款署:仲笙棣台天怀潇洒。不趋时习得雅致也。耽读画以寄高趣藉品(木茶)以清诗脾。盻时花而得画意游名山而畅襟期。所谓与俗嗜好殊酸醎者非耶。因赠以句书作楹帖云。乙未五月蒲华。

钤印:秀水蒲华作英。

在家乡蒲华过着结社吟诗,看花游山的生活饱览江南大地的秀丽景色,吐纳奇花异草的泥土芬芳蒲华家境贫寒,租屋于嘉兴城隍廟陈设简陋,仅断足床、破桌而已可是这里却是画家无比自由与欢乐的天地。兴致来了抽笔理纸,吟诗作画墨渖淋漓,色污衣裳毫不在意。他嗜酒与乡邻举杯酒肆,时赴醉乡向他索画未得的人,知其耽饮往往代付酒资,待酒酣耳热将备好的笔墨纸砚移于樽壶侧畔,引得蒲华画兴勃发手痒难熬。
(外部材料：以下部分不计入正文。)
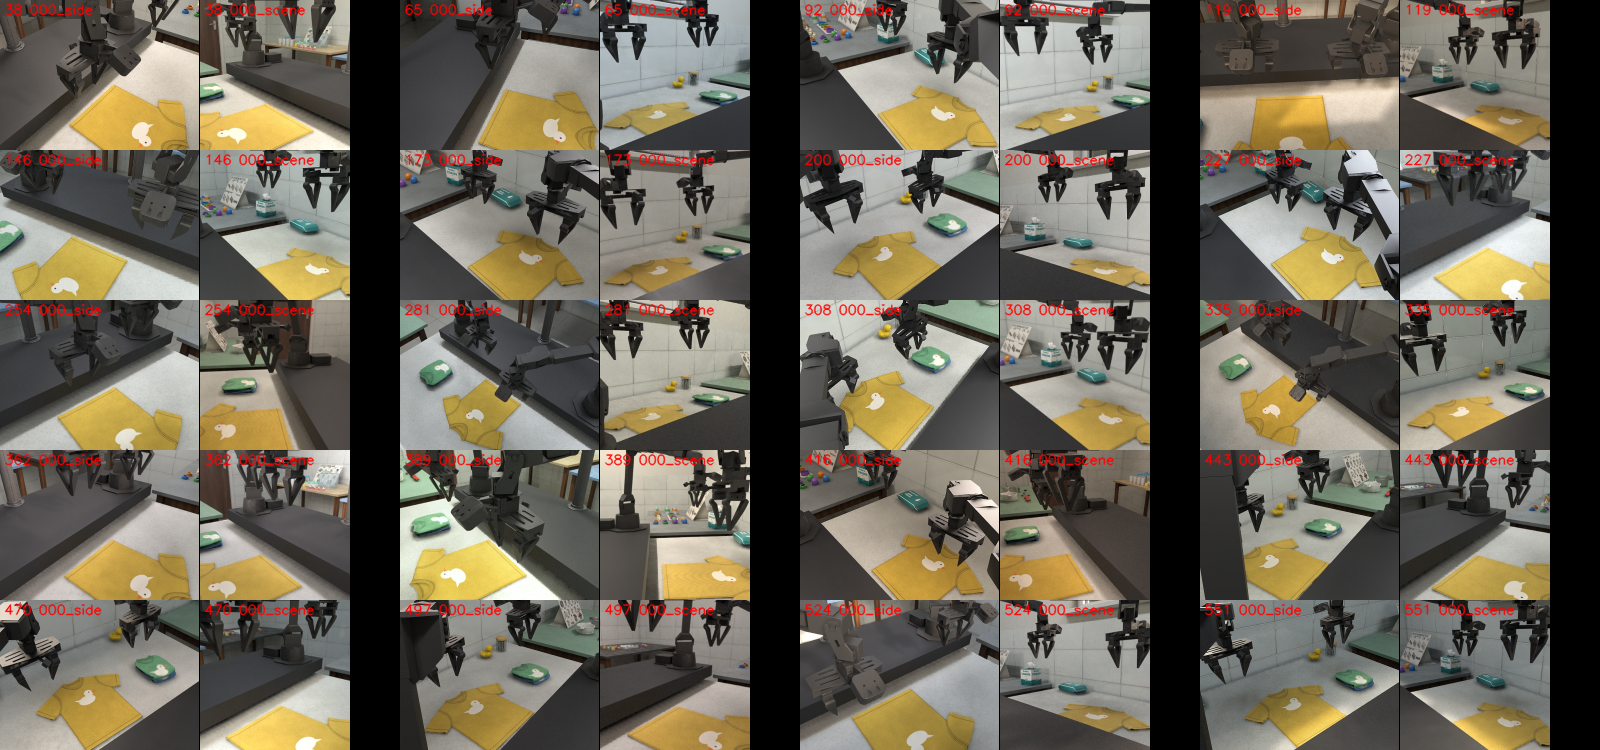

酒后落笔无论山水花卉顷刻成章。求画者夙愿已偿莫不抱画低头含笑而去。对于被夷人袭擊过的旧战场他也去凭吊,且以诗记之例如唐家湾山寨,是一所背山面海的险要处所1842年,英帝国主义者来此袭击给我们民族带来巨大的灾难。“荒凉天险在凭吊发悲歌”。这是他诗篇的结句他也曾想从军,过戎马生活后来生过一场病,心灰意懒了“养疴灰卻从军志”,这是《重过凤溪》诗中告诉我们的他爱谈古论今,臧否人物常常愁绪无尽,“论史增愁频发啸”又说:“我本悲秋客,伤时泪转多”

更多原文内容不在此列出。